Frequently asked question: My company is virtualizing our data center. Should we buy new servers or turn the ones we have into ESX servers?
My usual answer is a question: “How old are the servers you have?”
Average answer: “Somewhere around three years old.”
My reply: “Get new servers.”
Why new servers? Because, performance-wise, they smoke your old servers, and have all the new technologies like Extended Page Tables, VT-x, VT-d, etc. RAM is often a limiting factor for how many VMs you can get on a physical host. Newer servers can have lots of RAM on them, more inexpensively than old servers can have lots of RAM on them. New servers often come with four NICs built in — two for the service console, two for VMs. Older servers have two. And with new servers you won’t have to worry about them again for five years until the warranty expires. Your old servers have two years left on their warranty and extended warranties are expensive.
In short, take a look at what you’d spend to retrofit and then replace your old machines and compare that with the cost of new equipment over three to five years. It might be worth it, but in most cases the old machines are just sunk costs.
But since many places are just now dabbling in virtualization, they may not want to step that deep into it at first. Remember that what you’re really paying for in virtualization is the licenses, so it may pay for them to get a proof of concept under their belt with their old equipment. Later they can migrate to newer servers with the same licenses and ditch the old equipment.
If you’re dabbling you need to be clear about the potential performance differences between new hardware and old. I’ve seen one organization that thought virtualization had horrible performance because they were evaluating it on vastly underpowered gear. They actually decided to scrap the project based on that, and to this day think anybody virtualizing anything is making a huge mistake.

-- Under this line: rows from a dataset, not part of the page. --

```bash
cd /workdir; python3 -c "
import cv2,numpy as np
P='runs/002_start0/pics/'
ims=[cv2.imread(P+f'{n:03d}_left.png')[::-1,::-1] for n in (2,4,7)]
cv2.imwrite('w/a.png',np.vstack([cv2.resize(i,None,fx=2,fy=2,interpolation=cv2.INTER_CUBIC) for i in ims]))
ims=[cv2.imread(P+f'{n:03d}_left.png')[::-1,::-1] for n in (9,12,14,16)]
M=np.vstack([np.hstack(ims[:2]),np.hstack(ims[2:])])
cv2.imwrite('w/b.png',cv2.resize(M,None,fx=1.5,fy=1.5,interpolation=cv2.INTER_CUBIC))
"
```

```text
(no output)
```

Second, since the licenses do cost a significant amount of money it’s usually a good idea to get as much performance in as few sockets as possible. Again, if you’re fooling around that’s one thing, but if you are in any way serious about it ditch the old gear.
Yes, people need to be aware the older hardware will not perform at the same level as the newer, but sometimes you don’t have the funds for newer hardware yet. A POC can loosen up those funds.
Virtualization can be darn expensive compared to the hardware it will run on, so convincing people to spend the extra percentage of the project for the new hardware, “when we have perfectly good hardware here”, can be a challenge.
Whoever is doing the POC needs to be clear about the performance expectations on the older hardware from the start. Communication is the key.
Hi Bob,
I wrote on this same topic a few weeks ago in light of the economy and declining IT budgets:
http://searchservervirtualization.techtarget.com/news/article/0,289142,sid94_gci1353394,00.html
@Alex — yeah, I saw that, and thought it was cool that you posted yours about the same time as I posted this. I’d put together a list of common questions I get about VMware and that just happened to be the one I posted.